I cleared my throat, grappled for words. “But who could…who would…”

Mr. Wang lowered his gaze to his Clarks. “They’re calling him the Kaoya Killer.”


I took statements, snapped photos, and returned to my office. Alim lowered his newspaper, greeted me.

Alim’s my right hand man. He’s from Xinjiang and he’s had a tough go of things here in atheistic Han China, but I look out for him.
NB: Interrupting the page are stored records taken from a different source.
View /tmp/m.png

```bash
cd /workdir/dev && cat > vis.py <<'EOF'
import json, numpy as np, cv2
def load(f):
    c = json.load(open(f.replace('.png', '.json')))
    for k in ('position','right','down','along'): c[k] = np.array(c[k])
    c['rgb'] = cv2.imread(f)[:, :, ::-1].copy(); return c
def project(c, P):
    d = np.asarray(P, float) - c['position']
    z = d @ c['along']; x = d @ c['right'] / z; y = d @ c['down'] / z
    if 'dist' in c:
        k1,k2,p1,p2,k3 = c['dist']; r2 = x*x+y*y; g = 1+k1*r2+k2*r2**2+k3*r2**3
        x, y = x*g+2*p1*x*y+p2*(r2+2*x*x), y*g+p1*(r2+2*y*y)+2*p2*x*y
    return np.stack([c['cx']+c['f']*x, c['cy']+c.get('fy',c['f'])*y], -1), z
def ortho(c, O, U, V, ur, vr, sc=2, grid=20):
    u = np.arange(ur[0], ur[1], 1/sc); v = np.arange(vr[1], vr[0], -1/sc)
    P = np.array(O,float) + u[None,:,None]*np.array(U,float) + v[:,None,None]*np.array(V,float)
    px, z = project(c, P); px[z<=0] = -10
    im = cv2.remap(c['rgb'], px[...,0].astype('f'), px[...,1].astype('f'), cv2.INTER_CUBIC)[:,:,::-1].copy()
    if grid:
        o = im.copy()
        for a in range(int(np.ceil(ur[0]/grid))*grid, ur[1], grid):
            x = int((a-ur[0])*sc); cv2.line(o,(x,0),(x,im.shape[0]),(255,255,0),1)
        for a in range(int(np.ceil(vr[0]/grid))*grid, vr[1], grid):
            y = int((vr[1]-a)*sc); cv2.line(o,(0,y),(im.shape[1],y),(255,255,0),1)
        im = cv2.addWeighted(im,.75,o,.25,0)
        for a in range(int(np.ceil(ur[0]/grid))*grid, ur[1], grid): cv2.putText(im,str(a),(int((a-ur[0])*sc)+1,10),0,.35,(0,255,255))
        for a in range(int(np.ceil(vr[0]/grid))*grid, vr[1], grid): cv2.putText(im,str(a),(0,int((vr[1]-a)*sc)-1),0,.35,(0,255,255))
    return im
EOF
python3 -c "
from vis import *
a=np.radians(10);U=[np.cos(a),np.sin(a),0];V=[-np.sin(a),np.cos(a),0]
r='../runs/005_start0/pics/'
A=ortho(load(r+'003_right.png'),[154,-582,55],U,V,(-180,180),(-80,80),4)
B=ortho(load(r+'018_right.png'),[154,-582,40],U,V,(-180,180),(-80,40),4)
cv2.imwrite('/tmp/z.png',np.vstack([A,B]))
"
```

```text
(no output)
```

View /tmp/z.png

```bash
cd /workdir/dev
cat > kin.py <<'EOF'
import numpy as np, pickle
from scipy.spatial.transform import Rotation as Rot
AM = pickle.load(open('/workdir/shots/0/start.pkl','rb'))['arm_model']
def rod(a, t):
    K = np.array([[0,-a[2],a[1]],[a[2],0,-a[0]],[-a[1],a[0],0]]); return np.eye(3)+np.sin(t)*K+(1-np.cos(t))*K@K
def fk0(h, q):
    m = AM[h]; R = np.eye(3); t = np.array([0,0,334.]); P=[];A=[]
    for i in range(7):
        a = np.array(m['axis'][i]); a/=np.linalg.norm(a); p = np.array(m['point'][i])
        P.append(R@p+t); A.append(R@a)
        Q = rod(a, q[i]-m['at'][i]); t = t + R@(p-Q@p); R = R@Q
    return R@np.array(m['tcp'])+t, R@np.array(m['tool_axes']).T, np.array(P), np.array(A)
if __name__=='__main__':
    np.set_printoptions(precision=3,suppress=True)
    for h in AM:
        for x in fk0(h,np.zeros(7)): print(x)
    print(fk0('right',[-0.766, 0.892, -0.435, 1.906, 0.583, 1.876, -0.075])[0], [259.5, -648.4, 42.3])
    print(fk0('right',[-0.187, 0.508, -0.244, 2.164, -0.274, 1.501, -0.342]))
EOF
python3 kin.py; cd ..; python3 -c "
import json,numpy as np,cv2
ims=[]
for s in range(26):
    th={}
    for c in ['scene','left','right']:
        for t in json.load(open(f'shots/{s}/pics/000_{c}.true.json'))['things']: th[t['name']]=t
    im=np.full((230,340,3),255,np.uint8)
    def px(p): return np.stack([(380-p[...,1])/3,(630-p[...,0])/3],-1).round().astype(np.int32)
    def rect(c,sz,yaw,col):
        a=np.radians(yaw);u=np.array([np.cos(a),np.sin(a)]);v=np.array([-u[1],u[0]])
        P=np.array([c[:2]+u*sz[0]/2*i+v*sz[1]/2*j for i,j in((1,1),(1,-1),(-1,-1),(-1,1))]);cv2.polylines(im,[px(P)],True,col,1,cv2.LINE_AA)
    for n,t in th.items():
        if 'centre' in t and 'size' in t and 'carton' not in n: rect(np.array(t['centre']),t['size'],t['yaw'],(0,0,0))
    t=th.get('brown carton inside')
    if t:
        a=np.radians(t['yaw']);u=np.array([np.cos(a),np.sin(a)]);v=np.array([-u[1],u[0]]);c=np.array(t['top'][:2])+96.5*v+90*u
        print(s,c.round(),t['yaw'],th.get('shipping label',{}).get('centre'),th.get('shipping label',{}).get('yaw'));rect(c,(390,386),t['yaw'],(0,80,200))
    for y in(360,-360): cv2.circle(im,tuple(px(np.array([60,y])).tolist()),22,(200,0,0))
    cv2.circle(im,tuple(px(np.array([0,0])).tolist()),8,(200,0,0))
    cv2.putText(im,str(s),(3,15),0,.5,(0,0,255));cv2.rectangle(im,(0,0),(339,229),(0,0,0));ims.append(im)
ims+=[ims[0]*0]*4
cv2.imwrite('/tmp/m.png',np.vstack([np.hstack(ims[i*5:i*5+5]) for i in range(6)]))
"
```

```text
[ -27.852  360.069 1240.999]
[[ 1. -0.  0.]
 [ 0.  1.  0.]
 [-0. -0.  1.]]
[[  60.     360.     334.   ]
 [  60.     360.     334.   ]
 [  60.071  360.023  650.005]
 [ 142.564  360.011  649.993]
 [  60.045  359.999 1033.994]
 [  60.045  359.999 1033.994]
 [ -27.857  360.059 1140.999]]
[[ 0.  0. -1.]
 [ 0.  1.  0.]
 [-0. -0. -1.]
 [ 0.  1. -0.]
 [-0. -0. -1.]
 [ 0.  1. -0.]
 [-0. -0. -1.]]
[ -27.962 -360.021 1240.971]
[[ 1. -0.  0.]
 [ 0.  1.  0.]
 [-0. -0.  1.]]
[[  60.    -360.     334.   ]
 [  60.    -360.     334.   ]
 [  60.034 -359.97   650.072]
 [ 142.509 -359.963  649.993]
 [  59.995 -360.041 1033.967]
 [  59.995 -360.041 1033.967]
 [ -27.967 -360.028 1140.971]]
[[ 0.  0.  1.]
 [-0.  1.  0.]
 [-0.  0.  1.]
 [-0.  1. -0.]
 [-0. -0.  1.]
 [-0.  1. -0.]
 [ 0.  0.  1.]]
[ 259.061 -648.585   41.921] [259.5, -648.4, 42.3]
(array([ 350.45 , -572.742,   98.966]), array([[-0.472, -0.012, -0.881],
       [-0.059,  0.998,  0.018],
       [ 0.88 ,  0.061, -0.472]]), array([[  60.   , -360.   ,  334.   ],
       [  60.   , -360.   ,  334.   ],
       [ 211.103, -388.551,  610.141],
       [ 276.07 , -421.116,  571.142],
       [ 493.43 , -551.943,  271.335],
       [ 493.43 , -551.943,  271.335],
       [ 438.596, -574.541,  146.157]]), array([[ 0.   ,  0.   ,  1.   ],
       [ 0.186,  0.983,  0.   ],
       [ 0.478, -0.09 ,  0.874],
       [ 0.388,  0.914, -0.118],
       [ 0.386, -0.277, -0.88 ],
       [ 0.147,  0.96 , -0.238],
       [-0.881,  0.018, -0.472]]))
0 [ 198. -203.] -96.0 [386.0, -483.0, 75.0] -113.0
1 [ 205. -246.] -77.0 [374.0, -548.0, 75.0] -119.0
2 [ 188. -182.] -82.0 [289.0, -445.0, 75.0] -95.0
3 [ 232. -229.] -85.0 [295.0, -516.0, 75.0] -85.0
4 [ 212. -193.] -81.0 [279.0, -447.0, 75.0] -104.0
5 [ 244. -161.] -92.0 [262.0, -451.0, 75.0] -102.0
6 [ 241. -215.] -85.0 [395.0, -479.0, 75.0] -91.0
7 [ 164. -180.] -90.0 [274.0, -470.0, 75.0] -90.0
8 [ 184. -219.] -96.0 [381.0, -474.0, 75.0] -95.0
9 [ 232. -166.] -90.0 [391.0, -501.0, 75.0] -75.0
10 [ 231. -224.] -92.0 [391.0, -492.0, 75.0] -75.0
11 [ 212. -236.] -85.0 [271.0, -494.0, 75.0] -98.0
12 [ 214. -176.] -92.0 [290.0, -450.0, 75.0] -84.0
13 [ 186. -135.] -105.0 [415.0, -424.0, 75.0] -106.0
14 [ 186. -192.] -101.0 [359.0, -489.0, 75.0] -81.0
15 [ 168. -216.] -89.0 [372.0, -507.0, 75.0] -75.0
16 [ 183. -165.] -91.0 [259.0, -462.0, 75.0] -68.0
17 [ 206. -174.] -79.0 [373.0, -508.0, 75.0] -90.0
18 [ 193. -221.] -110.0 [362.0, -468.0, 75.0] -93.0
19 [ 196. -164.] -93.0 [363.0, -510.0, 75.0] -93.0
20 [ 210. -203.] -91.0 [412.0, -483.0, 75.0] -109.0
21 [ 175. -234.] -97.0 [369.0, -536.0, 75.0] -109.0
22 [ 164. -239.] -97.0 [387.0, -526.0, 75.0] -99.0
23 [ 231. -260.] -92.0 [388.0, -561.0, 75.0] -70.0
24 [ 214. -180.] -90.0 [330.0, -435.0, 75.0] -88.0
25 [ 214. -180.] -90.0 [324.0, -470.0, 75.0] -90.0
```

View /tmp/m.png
In return, he looks out for me.

I filled him in on what I knew so far—the work of a sicko, no doubt, but what kind of sicko?

“Male,” he said, pacing now. “No question.”

I nodded. “Probably youngish, 20s, 30s.”

“Disgruntled,” he added. “And clearly nursing an unhealthy fixation with food.”

“Uh-huh. And where were you this morning, Alim?”

He grinned. Truth is, I’ve seen Alim’s “handiwork” in the kitchen. It’s not pretty. He’s more a takeout kind of guy.

“So,” he said, his smile gone. “Whaddya say we track this bastard down?”

We spent the subsequent hours making calls, scouring the Internet. Come to find out, this wasn’t the Kaoya Killer’s first dinner party. In Shanghai, three victims had been decapitated, their heads stuffed inside soup-filled buns. In Chongqing, seven individuals were simmered to death in a swimming-pool-turned-hot-pot. On and on.

Other than the food motif, there was no clear pattern to the killings. Victims were from all walks of life, with no discernible relationship to each other. Worse still, there was no apparent motive.

Amidst all this murk, one thing, however, remained clear: it was only a matter of time before the Kaoya Killer struck again.


Around midnight, Alim took a break, boiled the kettle. I stood, stretched at the window, looked out. Beyond this block, city lights shone on. But in the near distance, darkness.

Quiet. Breathing. Joints cracking. Water boiling. And then, a knock at the door.

Alim went to answer, but before he could, whoever it was began to pound. “Wait a moment!”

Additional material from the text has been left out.